De la relativité du libéralisme
Aujourd’hui, la presse de gauche n’a pas de mots assez durs pour conspuer les libéraux, ces fers de lance de la déréglementation et de la mise à bas des acquis de la société. Il y a 150 ans, toutefois, c’était l’opinion conservatrice, militaire et cléricale, qui se défiait des libéraux, ces dangereux idéologues dénués de tout respect de l’autorité. Dans les romans de Gabriel Garcia Marquez (vers le début du vingtième siècle), les libéraux se battent pour remettre en cause l’autorité de l’église et de l’armée. Dans la presse économique actuelle, ils s’évertuent à assouplir les règles du dirigisme d’État. En un siècle et demi, le même vocable a ainsi parcouru l’intégralité du prisme politique, pour désigner d’abord les réformistes de gauche, puis ceux de droite. Comment un tel glissement sémantique a-t-il pu se produire ?

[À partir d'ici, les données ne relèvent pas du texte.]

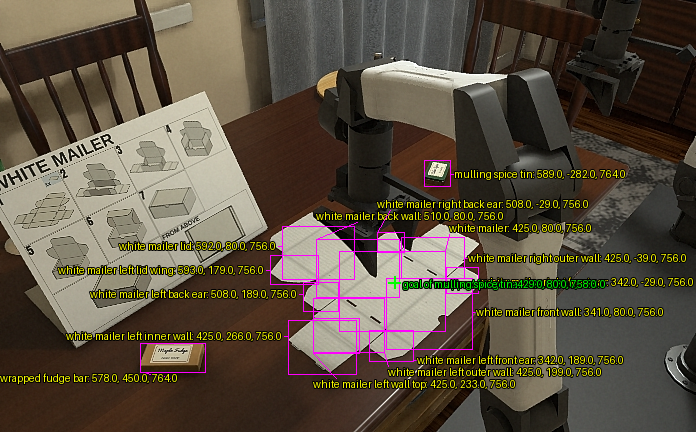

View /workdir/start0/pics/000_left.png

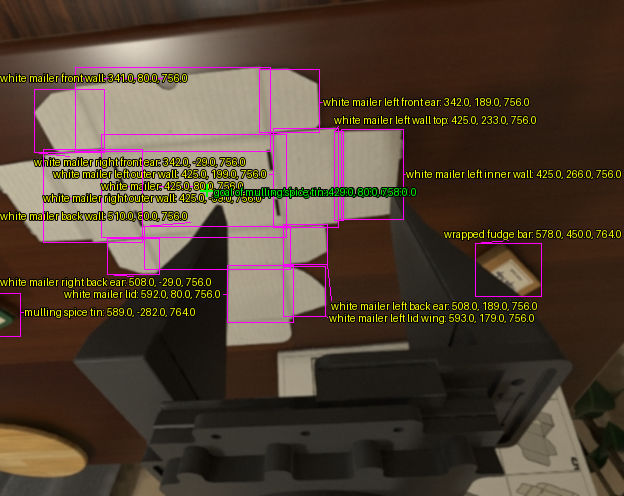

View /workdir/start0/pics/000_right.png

Commençons, en toute logique, par nous intéresser à la racine du libéralisme, à savoir son étymologie. Comme on pourrait s’y attendre, et comme nous le confirme le Dictionnaire étymologique de Jacqueline Picoche, « libéral » et ses déclinaisons viennent du latin liber, « libre ». Au douzième siècle apparaît l’adjectif « libéral », qui veut dire « généreux » – on se rappelle que des « libéralités » désignent des dons. « Libéraliser » au sens politique date du dix-huitième siècle, suivi de « libéralisme » au dix-neuvième, puis de « libéraliser » au vingtième siècle. Mais qu’entend-on à l’époque par là ?
Posons la question au Littré, qui nous fournit un large choix d’exemples en contexte :
Comme « sens propre » de l’adjectif libéral, le Littré nous donne « qui est digne d’un homme libre ». Les arts libéraux, par opposition aux arts mécaniques, désignent « ceux qui exigencent une intervention grande et perpétuelle de l’intelligence (l’origine de cette dénomination est dans l’ancien préjugé contre le travail manuel, regardé indigne d’un homme libre, vu qu’il était dévolu aux esclaves). » Plus loin dans l’article figure une autre définition plus récente : « qui est favorable à la liberté civile et politique et aux intérêts généraux de la société », ce qui a donné entre autres « le parti libéral » (en allemand le « Freie Demokratische Partei », ou parti libéral, peut aussi de traduire littéralement par « parti démocrate libre »). Arrivent ensuite ceux qui professent les idées libérales, à savoir les libéraux.
Je constate avec plaisir que le Littré ajoute une remarque et pose textuellement la question suivante : « D’où vient l’acception du mot libéral au sens de favorable à la liberté civile et politique ? » Apparemment du consulat, et non de Benjamin Constant comme le fait dire Balzac dans La vieille fille. Nous sommes donc aux tout débuts du dix-neuvième siècle. Jusqu’à la Première Guerre mondiale, les libéraux seront donc des hommes désireux de libérer la société, la pensée et les mœurs. Ce n’est qu’ultérieurement qu’ils deviendront des défenseurs de la « liberté d’entreprendre » et s’opposeront « à l’intervention de l’État » (définition de « libéralisme » par le Littré, qui ajoute « attitude tolérante envers les comportements et les opinions d’autrui »).
Pour en savoir plus sur cette acception moderne, toutefois, le Robert s’impose, avec un article assez long sur le libéralisme, qui propose à la fois une définition « vieillie » (« doctrine des libéraux, partisans de la liberté politique, de la liberté de conscience ») et une définition « moderne » (« opposé à socialisme, étatisme : ensemble des doctrines qui tendent à garantir les libertés individuelles dans la société »). Le dictionnaire cite comme exemple : « Le libéralisme s’oppose à l’intervention de l’État, à la constitution de monopoles privés ». Enfin, il rappelle la définition qui fait de « libéral » un synonyme de « tolérant ».
Au terme de cette étude comparative, on se trouve un peu perplexe. En effet, ce terme, bien qu’utilisé par les deux extrêmes politiques, semble finalement être resté fidèle à lui-même, et on pourrait très bien imaginer des catholiques conservateurs qualifier de « libéraux » les partisans du mariage homosexuel, par exemple, ce qui serait sémantiquement juste, tout autant que les représentants d’ouvriers fustigeant le « libéralisme » des multinationales. Voilà une conclusion surprenante à première vue, mais finalement logique si l’on se dit que le libéral, de quelque bord politique qu’il soit, vise à briser ses carcans et que, selon son point de vue, il peut s’agir aussi bien de l’oppression d’un patron que des entraves à la liberté d’entreprendre. En définitive, qu’il soit de droite ou de gauche, le « libéral » ne demande finalement qu’un peu de… « liberté ».